The second major change was a complete upgrade of the DBMS and utilities on the ABS server due to a MAJOR outgage just after sufficient balanace went into effect ;-)

We are beginning the redesign of the web pages that support ABS (checking for account balances, subscribing to services) because with KLP we will be able to use Navigator or Internet Explorer to access rather than having to use lynx (because of security issues).

Allocation and charging infrastructure may go away completely - this is under discussion.


Same as for uniqname. Who are the eligible users.

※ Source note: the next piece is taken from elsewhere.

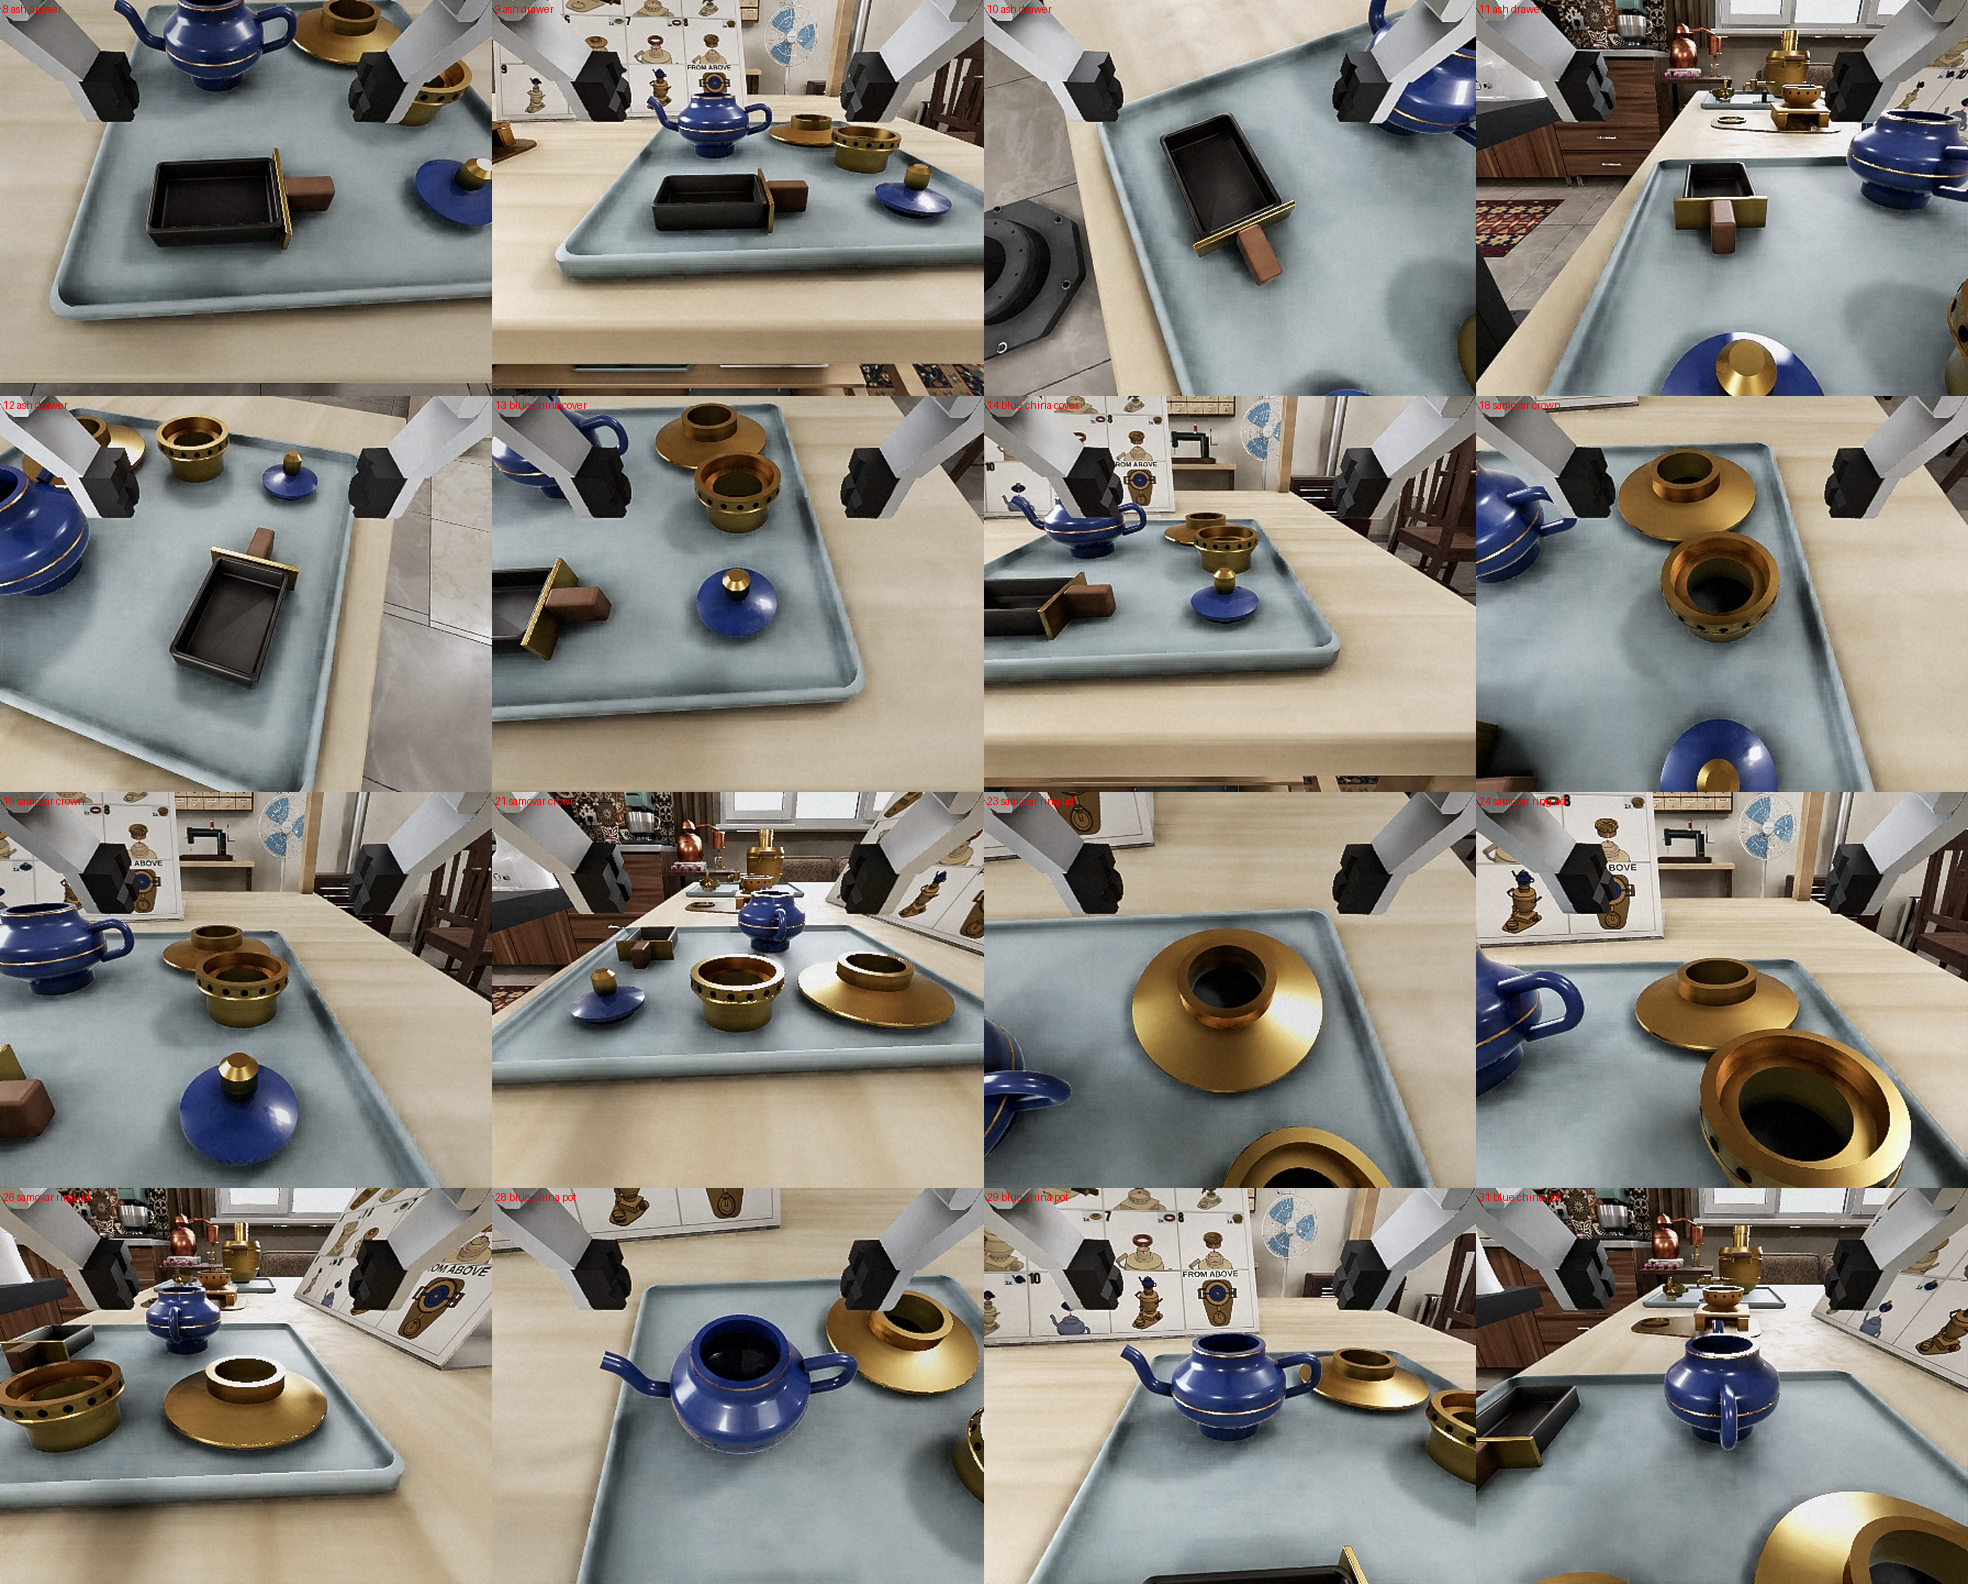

Overhead is large - is it worth it? If not, how do we deal with a demand for services that is far greater than the supply.

Directory services:

We are still running ISODE X.500 servers (I think it is one master and three slaves, but it could be four). There are about 300,000 entries in the directory (individuals, groups, services). When a group is created, a check is made to ensure there is not uniqname of the same name and an alert is provided that says that uniqname takes precendence. We have a number of locally developed LDAP clients in use. In addition, we run a mail re-addressing service called Mail.500 which allow mail sent to <uniqname> to be delivered to the correct recipient. We also use this data to automatically create email groups based on classlist data.

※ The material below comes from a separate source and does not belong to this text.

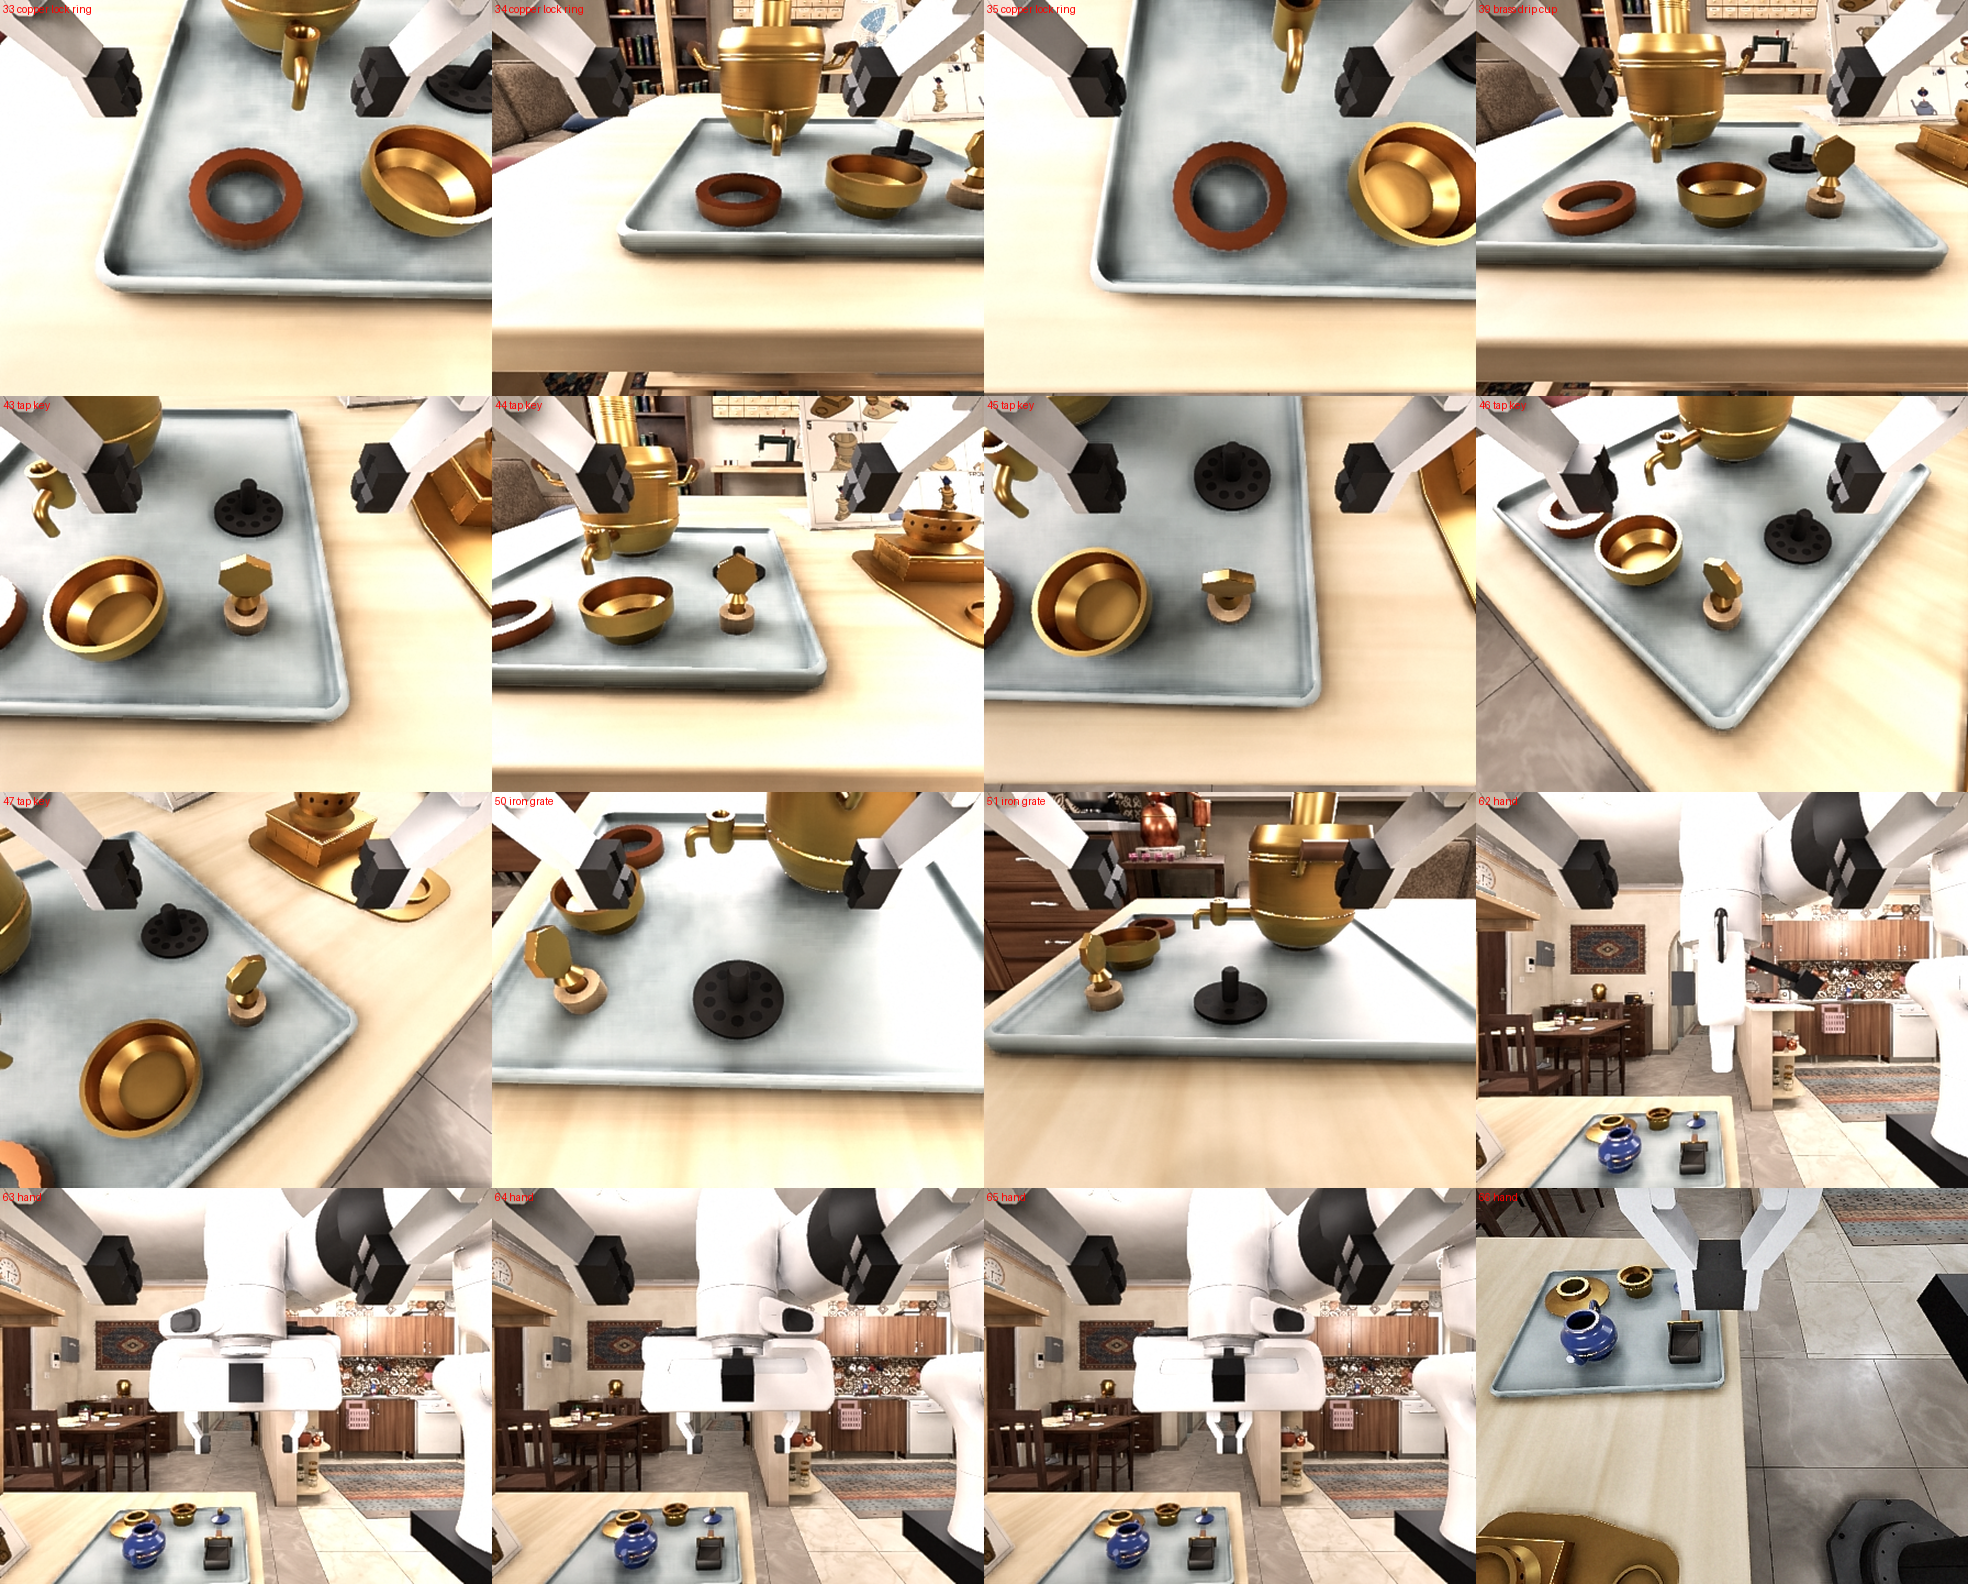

Changes since Last Year/Future: We are making a transition from ISODE X.500 servers to LDAP (SLAPd) servers this summer. We have had a terribly year in terms of reliability. About once every two weeks (less often now), the slaves and master get out of synch and cause us to put the system into read-only mode until we can get things re-synched. This has been a huge hassle to users during the year and has made our directory hard to support.



Status: ITD runs a metered printing service which uses the ABS to deny service when the user is out of funds. We have had a good solution in place for the Macintosh for several years.

Changes since Last Year/Future: We are now implementing a SAMBA-based solution for the Wintel platform.


File Service:

ITD provide a central file system service (the Institutional File System or IFS) based on AFS with local modifications. We currently run 17 file servers with a current maximum size of 28 Gig. each. We have had a solution in place for Macintosh access of IFS for several years using translators which convert from AFP to IFS and back. We are now running 7 of these translators. We have a total of 63,608 users.

For protection groups, we made modifications to AFS to allow groups within groups; the code can handle infinite levels of hierarchy, but the database can't really handle more than 10-20. We currently run 3 database server machines, each one with a ka, vl, pt server. Changes to any are sent to the others immediately; changes require a pre-commit of 2 of the 3 server machines to go forward. These groups are used for courses, departments, and other groups including groups of subscribers to services (subscription service in some cases automatically adds entry to protection groups).

Changes since Last Year/Future: We have been working on stabilizing the services. We are now implementing a SAMBA-based solution for Wintel access to IFS. Still in the decision stage is whether or not we'll use the native TransArc client for NT.

Public Sites:

Moving to NT workstation for the Fall.


Negotiating a site license agreement to replacement the 8 year old agreement we have been operating under. Oracle is the underpinning of our client-server administrative applications replacement effort (called M-Pathways).


Looking at Netscape IMAP server; hoping to move to IMAP4 this summer/fall.